- Court: High Court of Australia
- Decided: 3 September 1971
- Citations: [1971] HCA 40, (1971) 124 CLR 468

Court membership
- Judges sitting: Barwick CJ, McTiernan, Menzies, Windeyer, Owen, Walsh and Gibbs JJ

Case opinions
- (5:2) The Trade Practices Act 1965 was incapable of being read down to be within Commonwealth legislative power on the basis that s 7, the "reading down" provision, required the Court to legislate rather than read down the law. The Court unanimously agreed that the restrictions placed over Commonwealth power to regulate constitutional corporations in Huddart, Parker & Co Pty Ltd v Moorehead have been overturned, and the Commonwealth may regulate trading activities of trading corporations (per Barwick CJ, McTiernan, Menzies, Windeyer, Owen, Walsh & Gibbs JJ)

Laws applied
- This case overturned a previous ruling
- Huddart, Parker & Co Pty Ltd v Moorehead [1909] HCA 36, (1909) 8 CLR 330

= Strickland v Rocla Concrete Pipes Ltd =

Strickland v Rocla Concrete Pipes Ltd, also known as the Concrete Pipes Case, is a 1971 High Court of Australia case that discusses the scope of the corporations power in section 51(xx) of the Australian Constitution. This was an important case in Australian constitutional law because it overruled the decision in the earlier case of Huddart, Parker & Co Pty Ltd v Moorehead, which held that the corporations power only extended as far as the regulation of their conduct in relation to their transactions with or affecting the public. Since this case, the Commonwealth has had at least the ability to regulate the trading activities of trading corporations, thus opening the way for an expansion in Commonwealth power.

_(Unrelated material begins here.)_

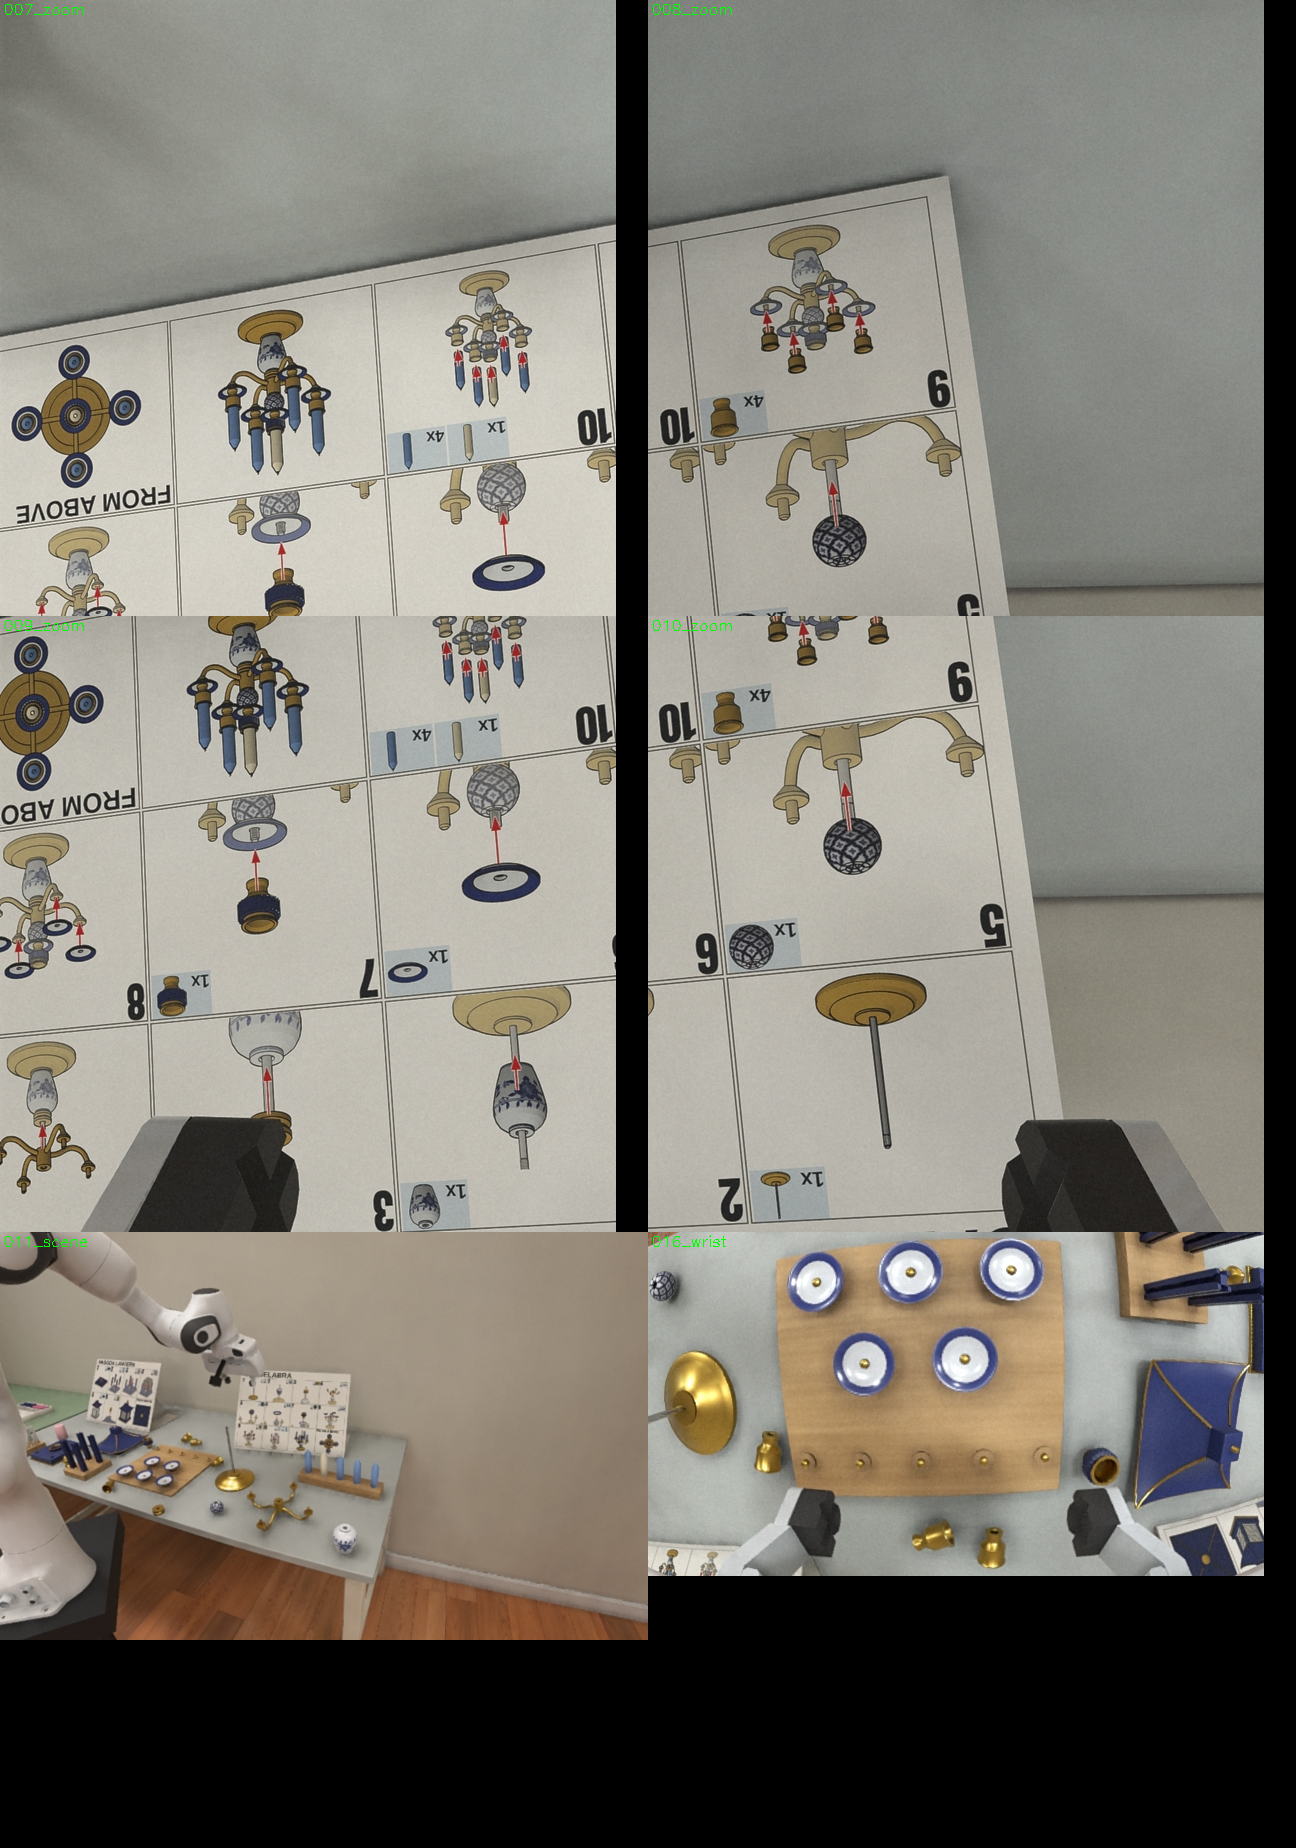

The width of this power was later considered again in the cases of Actors and Announcers Equity Association v Fontana Films, Commonwealth v Tasmania (the Tasmanian Dam Case), Re Dingjan; Ex parte Wagner, and New South Wales v Commonwealth (the WorkChoices Case).

== Background ==

Section 43 of the Trade Practices Act 1965-1969 (Cth) made certain agreements between competitors restricting competition "examinable", and the respondents in this case were charged with breaching that section. The agreements in question were exclusively related to trade in Queensland. Because this is purely intrastate trade, the respondents would not have fallen within the legislative power granted by section 51(i) of the Constitution. The Commonwealth Industrial Court, at first instance, rejected the charge, following Huddart, Parker & Co Pty Ltd v Moorehead, in which it was held that a law with respect to the trading activities of constitutional corporations was not within power.

== Decision ==

=== Corporations power ===

The Court unanimously rejected the decision in Huddart, Parker & Co Pty Ltd v Moorehead, holding that it was based on the rejected doctrine of reserved State powers, which was abolished in Amalgamated Society of Engineers v Adelaide Steamship Co. Ltd.; "the earlier doctrine virtually reversed the Constitution" (per Barwick CJ). The Court found that laws with a sufficient connection to the trading activities of constitutional corporations were valid. In addition, the broader conception of the corporations power, that allows for the regulation of any activities of constitutional corporations, was flagged; "I must not be taken as suggesting that the question whether a particular law is a law within the scope of this power should be approached in any narrow or pedantic manner" (per Barwick CJ).

=== Reading down ===

Barwick CJ also gave guidance as to reading laws with respect to section 15A of the Acts Interpretation Act 1901 (Cth). While he noted that there can be an express intention by the Parliament as to the interpretation of the law, he stated that if it is "single and indivisible", it will not be possible to read down the law and provide it with an alternative interpretation. The coexistence of sections 7 and 35(1) meant that it would have had to apply to both all trade, and to only foreign and interstate trade. However, since section 35(1) is a single provision and not a series of paragraphs, Barwick CJ felt that it would be "legislating and not construing" if it were broken up accordingly.